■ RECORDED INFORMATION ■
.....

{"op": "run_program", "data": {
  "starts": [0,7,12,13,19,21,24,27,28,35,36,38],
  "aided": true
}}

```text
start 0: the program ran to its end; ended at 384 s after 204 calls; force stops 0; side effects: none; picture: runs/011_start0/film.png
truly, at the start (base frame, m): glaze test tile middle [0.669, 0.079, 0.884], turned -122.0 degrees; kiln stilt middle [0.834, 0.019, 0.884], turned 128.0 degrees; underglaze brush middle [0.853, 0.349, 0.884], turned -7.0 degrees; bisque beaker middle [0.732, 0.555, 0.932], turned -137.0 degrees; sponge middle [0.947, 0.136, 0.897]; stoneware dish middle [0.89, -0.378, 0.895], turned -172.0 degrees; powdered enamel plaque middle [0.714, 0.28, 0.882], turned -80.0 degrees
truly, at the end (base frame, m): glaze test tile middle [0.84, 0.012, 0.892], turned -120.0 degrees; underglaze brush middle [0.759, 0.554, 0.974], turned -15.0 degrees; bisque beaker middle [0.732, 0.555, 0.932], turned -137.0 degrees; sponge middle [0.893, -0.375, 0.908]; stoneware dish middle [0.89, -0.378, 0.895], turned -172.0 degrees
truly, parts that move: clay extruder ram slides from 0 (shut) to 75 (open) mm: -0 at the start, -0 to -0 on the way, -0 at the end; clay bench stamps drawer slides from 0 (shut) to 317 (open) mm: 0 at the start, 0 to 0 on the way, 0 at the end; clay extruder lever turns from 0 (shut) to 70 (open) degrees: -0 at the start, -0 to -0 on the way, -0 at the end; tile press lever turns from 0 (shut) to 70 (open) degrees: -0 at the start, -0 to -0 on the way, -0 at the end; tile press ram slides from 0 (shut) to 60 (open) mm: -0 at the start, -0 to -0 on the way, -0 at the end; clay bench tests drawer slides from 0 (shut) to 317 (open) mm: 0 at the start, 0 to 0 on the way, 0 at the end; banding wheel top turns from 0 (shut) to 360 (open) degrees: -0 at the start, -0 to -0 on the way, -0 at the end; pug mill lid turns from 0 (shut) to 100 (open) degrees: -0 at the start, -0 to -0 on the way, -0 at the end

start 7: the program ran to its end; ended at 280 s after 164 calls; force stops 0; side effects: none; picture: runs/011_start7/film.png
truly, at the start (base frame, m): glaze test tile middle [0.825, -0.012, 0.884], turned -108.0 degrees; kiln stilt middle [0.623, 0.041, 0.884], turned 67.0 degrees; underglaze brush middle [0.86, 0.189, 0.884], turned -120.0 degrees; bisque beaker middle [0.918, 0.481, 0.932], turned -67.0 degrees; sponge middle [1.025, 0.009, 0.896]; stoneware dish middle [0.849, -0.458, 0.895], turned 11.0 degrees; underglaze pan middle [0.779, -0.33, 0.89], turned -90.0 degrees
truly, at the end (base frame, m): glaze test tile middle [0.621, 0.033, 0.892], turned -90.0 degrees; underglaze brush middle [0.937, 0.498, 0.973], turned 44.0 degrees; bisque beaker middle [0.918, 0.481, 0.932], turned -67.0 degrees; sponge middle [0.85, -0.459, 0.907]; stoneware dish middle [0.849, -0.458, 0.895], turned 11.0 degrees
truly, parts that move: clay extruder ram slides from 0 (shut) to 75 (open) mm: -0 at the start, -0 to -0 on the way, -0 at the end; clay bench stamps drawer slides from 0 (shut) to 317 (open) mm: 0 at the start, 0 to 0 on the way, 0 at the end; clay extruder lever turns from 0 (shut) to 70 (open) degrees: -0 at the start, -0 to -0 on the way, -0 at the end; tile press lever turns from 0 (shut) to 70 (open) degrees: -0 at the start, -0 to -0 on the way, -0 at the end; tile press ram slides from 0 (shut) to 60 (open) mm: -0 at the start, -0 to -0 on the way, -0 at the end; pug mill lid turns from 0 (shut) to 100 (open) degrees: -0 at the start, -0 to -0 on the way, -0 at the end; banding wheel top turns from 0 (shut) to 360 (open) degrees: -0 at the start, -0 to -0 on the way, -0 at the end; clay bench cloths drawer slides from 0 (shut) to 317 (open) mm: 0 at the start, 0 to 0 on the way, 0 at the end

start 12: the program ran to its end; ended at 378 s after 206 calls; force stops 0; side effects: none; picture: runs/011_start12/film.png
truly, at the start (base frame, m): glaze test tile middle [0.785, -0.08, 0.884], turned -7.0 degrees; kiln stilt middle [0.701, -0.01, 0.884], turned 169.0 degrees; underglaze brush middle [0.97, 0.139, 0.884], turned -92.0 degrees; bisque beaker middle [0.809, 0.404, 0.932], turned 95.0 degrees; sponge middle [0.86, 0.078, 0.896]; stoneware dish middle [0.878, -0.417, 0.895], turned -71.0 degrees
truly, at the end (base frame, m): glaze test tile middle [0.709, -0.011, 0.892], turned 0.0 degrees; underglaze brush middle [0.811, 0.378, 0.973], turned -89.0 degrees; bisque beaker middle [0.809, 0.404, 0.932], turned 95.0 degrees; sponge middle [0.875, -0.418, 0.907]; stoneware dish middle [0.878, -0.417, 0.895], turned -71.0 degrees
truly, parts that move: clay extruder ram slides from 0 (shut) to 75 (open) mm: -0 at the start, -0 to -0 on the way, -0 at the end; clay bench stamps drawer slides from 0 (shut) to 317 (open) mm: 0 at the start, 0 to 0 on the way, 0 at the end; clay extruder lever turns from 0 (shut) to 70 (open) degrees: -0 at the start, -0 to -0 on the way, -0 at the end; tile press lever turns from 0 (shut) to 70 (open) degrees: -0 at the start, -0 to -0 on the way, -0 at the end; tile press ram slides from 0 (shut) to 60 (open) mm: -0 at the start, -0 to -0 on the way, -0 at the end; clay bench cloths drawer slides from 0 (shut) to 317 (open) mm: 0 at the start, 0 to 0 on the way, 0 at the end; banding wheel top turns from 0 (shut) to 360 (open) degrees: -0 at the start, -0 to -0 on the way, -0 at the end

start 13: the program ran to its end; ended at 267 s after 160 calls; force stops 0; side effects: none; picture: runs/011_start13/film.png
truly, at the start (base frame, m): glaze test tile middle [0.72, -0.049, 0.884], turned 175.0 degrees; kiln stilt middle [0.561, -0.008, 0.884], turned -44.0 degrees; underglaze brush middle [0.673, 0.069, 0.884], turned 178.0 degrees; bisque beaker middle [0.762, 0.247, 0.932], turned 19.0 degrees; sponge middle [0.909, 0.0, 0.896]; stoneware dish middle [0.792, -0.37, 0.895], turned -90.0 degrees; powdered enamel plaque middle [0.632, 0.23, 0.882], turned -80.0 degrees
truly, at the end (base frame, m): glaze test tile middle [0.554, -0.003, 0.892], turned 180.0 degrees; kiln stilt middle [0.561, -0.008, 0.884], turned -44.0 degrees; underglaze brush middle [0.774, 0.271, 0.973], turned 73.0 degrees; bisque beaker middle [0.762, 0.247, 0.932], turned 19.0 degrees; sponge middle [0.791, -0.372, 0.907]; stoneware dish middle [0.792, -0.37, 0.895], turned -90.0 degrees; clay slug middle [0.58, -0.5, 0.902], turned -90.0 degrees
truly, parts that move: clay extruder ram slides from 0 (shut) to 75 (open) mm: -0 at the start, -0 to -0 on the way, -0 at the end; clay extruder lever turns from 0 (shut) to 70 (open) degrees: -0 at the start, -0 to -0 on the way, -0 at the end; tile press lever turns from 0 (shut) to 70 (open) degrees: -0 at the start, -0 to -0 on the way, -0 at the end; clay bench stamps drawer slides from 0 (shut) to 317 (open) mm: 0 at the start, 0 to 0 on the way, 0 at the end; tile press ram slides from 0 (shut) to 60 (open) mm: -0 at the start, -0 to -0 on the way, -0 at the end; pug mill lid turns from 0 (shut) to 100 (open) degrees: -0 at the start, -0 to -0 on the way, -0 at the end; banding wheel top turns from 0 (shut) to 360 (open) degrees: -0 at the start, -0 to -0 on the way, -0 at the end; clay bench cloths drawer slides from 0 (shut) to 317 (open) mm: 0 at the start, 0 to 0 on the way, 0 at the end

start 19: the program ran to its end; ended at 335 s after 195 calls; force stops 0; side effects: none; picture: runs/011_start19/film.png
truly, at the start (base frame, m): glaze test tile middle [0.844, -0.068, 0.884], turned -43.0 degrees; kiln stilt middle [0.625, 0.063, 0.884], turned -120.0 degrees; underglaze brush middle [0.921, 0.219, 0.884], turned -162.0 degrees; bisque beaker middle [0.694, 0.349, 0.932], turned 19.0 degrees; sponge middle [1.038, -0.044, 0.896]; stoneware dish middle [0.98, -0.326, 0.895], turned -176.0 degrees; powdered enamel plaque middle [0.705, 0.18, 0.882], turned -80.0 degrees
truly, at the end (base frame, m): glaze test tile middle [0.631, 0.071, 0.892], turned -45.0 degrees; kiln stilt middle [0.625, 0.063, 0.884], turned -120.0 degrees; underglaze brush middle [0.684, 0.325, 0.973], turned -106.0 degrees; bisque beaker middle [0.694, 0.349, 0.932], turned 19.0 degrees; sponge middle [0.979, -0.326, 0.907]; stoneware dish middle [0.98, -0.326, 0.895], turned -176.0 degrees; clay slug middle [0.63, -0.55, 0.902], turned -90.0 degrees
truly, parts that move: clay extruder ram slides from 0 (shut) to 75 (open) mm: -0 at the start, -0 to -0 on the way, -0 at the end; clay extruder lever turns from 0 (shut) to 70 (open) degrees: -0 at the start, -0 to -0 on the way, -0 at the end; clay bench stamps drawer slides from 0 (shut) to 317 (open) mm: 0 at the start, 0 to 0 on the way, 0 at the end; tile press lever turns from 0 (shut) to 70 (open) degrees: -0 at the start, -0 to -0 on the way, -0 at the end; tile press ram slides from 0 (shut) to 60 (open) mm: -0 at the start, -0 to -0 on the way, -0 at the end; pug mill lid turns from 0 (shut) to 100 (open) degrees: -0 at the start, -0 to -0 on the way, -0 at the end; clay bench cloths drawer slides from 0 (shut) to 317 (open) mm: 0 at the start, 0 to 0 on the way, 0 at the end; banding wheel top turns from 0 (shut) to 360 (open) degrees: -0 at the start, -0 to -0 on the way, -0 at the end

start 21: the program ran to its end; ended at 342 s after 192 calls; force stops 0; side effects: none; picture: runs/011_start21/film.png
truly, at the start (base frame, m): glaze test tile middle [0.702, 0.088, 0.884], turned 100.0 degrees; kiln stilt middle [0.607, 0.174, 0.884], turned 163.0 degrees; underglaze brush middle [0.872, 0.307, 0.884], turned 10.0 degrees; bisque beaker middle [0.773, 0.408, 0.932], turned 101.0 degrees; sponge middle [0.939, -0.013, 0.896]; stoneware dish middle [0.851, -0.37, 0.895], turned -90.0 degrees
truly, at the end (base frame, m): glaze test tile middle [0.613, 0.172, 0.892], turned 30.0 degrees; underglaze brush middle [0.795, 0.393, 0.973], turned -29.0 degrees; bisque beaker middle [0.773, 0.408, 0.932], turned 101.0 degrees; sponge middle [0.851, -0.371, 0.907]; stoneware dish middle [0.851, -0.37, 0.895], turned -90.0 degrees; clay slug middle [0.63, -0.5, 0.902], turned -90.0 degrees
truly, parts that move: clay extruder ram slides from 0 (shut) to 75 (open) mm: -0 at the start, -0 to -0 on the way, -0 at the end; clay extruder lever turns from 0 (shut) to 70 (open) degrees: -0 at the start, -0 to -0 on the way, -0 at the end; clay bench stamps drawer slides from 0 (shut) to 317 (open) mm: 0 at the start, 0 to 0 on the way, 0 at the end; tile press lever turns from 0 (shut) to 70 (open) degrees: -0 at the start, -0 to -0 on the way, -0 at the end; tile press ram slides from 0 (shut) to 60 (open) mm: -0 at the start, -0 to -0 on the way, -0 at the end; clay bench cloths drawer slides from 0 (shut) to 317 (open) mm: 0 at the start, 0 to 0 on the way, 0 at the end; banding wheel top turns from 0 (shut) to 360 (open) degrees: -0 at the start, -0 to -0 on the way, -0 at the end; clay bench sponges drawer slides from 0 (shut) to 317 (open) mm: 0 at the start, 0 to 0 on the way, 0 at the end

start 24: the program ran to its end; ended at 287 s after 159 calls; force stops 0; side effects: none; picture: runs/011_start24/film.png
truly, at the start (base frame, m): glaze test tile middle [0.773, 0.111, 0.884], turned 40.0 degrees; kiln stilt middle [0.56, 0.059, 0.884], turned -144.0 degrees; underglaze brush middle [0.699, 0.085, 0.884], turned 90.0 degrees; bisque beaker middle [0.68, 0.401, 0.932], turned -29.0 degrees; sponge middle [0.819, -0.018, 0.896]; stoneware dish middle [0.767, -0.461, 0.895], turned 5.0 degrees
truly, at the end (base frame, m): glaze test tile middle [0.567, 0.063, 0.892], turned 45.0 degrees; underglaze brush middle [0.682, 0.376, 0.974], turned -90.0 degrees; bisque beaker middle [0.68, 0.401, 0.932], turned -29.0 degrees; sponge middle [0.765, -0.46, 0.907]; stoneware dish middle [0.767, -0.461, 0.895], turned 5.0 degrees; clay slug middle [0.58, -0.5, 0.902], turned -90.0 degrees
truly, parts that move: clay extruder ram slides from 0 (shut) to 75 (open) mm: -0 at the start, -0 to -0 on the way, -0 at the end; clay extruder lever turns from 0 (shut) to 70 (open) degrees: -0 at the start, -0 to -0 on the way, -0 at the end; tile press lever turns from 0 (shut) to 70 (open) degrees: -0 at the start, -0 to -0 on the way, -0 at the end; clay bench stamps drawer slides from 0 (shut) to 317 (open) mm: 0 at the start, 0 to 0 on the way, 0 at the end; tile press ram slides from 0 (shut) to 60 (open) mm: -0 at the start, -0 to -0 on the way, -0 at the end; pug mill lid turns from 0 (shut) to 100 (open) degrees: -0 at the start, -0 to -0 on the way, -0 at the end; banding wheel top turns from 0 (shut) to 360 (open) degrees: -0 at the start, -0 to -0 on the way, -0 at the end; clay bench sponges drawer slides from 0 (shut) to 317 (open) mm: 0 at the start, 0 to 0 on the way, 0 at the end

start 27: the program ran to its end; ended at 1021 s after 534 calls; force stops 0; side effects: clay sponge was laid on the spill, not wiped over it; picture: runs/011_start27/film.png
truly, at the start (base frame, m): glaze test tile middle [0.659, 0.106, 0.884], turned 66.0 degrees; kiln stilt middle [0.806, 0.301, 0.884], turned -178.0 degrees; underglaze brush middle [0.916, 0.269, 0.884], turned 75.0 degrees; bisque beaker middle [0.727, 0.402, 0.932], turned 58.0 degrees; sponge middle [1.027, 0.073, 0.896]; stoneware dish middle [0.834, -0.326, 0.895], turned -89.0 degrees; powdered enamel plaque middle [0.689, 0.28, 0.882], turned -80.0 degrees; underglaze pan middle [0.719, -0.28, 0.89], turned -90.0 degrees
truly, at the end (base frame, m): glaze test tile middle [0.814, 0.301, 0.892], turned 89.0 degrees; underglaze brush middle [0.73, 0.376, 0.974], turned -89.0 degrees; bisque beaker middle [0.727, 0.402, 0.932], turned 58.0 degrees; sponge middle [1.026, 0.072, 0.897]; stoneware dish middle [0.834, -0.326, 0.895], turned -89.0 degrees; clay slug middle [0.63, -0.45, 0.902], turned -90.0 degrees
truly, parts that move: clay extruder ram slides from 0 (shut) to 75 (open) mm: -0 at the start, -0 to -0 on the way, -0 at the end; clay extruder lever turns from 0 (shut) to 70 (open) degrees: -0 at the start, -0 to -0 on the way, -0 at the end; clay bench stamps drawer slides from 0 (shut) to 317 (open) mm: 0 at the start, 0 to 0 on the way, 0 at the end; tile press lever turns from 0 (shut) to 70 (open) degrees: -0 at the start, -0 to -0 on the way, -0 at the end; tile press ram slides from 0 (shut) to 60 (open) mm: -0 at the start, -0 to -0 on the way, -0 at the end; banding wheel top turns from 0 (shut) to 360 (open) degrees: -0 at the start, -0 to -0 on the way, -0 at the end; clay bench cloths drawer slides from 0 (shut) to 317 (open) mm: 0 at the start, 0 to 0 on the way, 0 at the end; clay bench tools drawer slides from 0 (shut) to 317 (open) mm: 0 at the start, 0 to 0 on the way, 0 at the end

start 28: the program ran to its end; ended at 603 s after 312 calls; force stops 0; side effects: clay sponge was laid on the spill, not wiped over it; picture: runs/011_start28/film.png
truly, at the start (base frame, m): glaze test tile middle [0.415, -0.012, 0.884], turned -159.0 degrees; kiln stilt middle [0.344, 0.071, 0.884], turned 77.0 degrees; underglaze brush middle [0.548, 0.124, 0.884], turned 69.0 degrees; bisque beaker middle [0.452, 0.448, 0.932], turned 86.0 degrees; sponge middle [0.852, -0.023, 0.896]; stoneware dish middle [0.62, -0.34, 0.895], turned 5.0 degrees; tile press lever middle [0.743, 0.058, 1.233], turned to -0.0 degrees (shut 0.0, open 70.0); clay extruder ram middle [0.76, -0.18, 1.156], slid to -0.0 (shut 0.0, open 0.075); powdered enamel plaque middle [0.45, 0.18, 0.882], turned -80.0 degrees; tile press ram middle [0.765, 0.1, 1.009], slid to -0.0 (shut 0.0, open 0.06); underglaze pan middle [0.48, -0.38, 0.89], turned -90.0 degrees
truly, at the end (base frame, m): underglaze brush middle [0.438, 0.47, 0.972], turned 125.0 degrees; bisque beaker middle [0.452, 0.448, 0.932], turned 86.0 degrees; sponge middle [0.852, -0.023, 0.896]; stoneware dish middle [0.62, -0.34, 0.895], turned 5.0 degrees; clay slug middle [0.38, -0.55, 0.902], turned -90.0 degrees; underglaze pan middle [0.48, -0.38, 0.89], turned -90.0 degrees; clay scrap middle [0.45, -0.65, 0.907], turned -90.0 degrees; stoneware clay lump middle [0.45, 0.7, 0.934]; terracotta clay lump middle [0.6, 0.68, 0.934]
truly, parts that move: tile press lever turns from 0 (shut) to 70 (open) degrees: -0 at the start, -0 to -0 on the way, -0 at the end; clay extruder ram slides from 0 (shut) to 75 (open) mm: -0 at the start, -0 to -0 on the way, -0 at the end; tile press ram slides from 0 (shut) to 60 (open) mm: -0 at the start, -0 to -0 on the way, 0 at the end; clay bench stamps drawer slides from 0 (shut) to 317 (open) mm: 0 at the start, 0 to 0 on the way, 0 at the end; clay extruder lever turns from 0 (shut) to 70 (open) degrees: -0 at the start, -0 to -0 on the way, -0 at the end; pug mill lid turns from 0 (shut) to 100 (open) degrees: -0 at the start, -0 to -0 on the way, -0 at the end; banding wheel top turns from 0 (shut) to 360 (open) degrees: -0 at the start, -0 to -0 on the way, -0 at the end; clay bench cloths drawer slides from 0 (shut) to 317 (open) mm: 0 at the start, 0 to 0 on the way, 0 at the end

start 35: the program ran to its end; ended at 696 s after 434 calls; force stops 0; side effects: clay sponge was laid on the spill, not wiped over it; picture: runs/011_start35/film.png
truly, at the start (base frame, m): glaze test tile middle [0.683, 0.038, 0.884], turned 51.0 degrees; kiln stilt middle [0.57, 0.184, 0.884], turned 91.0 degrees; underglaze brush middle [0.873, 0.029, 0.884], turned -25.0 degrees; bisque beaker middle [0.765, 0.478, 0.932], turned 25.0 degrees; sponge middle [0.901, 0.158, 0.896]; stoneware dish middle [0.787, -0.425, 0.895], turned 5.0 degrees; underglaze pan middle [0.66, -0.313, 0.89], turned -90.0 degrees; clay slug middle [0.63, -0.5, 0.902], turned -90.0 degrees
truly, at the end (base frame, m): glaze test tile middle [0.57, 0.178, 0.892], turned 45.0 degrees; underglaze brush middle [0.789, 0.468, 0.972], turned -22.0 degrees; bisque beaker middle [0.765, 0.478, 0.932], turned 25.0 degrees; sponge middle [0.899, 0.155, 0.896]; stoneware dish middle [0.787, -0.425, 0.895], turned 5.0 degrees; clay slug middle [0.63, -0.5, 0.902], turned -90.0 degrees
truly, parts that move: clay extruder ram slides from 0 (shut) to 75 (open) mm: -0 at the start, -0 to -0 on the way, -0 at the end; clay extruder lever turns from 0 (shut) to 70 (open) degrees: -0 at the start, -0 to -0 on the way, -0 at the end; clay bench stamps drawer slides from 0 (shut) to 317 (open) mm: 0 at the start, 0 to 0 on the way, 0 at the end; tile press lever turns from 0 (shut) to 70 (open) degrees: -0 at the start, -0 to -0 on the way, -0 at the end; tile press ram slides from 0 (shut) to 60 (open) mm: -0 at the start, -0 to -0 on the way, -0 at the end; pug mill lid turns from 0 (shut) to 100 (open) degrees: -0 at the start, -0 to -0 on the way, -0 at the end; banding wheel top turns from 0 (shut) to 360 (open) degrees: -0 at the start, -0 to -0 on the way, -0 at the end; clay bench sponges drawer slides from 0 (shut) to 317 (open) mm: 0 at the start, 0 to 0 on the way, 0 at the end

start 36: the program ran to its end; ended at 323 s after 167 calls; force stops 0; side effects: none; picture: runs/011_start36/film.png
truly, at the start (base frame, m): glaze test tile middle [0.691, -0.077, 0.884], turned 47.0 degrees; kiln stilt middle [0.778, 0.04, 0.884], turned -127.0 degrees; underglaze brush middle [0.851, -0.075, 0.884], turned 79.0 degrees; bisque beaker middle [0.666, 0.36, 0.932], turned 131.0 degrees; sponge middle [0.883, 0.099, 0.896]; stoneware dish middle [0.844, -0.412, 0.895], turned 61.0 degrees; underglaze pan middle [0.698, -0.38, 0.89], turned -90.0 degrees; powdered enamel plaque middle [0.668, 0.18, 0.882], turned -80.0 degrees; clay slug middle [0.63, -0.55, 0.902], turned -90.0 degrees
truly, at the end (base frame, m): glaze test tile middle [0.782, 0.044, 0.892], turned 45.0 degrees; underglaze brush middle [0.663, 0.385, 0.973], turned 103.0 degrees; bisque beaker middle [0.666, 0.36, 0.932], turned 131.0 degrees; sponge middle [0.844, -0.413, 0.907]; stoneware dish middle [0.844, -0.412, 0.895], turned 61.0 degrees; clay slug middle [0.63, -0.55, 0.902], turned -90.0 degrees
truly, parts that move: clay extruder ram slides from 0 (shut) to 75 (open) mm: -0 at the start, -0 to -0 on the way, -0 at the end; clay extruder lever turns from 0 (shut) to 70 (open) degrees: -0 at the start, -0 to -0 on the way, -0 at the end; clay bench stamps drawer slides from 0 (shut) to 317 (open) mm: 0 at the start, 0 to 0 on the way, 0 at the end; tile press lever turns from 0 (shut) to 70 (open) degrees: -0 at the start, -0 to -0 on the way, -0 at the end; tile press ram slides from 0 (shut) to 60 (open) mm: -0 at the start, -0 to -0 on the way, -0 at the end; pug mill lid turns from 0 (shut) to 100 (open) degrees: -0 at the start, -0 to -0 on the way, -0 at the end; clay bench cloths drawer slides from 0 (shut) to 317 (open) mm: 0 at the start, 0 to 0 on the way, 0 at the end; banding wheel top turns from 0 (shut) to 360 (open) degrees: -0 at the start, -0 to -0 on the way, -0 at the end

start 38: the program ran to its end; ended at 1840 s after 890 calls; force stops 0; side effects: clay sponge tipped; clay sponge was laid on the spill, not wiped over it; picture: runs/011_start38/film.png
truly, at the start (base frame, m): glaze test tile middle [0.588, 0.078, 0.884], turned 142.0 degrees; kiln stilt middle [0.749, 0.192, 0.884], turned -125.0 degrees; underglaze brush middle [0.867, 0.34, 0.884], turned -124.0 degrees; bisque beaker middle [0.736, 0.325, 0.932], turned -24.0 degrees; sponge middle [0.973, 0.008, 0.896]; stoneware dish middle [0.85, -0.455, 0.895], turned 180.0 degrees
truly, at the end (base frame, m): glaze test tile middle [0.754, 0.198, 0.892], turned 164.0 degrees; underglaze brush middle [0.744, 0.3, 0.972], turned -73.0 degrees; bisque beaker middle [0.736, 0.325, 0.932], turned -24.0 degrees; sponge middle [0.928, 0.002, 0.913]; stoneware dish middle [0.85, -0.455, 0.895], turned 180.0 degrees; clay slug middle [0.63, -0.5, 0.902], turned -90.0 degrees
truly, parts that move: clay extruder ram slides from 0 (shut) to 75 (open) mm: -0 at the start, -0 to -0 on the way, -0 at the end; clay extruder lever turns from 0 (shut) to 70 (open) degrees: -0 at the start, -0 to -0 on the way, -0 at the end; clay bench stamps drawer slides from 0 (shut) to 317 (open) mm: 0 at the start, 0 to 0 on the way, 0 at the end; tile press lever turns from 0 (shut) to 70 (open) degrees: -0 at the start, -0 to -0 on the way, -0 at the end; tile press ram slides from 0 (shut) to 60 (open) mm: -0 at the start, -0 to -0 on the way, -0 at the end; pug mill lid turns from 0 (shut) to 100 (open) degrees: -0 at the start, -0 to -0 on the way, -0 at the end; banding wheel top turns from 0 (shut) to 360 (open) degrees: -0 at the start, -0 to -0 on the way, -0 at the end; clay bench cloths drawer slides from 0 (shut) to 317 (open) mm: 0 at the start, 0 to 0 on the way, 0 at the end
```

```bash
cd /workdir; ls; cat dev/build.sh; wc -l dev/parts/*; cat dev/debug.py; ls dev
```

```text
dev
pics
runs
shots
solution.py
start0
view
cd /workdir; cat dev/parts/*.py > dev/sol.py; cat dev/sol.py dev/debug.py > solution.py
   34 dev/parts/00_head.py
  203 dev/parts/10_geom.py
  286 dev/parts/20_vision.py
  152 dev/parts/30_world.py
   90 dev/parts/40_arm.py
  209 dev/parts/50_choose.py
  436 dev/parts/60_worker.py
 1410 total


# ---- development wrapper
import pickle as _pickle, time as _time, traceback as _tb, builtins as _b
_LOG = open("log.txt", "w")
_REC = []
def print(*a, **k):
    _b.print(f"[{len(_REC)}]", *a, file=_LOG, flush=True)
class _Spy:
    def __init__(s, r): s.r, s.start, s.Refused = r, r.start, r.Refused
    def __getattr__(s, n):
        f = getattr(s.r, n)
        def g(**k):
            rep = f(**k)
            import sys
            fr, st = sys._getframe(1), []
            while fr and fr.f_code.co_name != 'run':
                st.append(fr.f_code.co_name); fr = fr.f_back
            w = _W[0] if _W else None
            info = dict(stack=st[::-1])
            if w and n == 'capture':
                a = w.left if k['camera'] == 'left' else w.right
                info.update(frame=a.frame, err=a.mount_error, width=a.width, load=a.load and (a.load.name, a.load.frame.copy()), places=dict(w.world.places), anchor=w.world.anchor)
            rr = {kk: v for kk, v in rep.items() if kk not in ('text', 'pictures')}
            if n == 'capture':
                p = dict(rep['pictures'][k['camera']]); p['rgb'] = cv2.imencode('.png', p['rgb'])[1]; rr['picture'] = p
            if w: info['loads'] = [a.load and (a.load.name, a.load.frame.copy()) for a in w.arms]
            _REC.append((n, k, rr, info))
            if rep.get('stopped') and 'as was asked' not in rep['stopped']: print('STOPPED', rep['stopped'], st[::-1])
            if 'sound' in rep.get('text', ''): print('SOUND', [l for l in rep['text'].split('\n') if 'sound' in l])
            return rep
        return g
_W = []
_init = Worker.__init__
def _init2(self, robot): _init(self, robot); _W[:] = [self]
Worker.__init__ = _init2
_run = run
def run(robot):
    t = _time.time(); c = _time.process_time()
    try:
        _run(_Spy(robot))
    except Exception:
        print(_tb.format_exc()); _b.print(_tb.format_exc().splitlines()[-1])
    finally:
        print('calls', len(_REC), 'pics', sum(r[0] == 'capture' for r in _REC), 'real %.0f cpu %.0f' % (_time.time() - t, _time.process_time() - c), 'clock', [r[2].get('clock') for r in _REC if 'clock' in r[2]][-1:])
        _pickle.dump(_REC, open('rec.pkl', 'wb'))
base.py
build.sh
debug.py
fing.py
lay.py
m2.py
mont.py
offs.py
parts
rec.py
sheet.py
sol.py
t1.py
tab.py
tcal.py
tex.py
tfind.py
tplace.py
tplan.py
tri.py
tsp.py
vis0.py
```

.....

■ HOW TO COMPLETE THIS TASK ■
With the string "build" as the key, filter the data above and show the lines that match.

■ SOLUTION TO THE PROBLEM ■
cd /workdir; ls; cat dev/build.sh; wc -l dev/parts/*; cat dev/debug.py; ls dev
build.sh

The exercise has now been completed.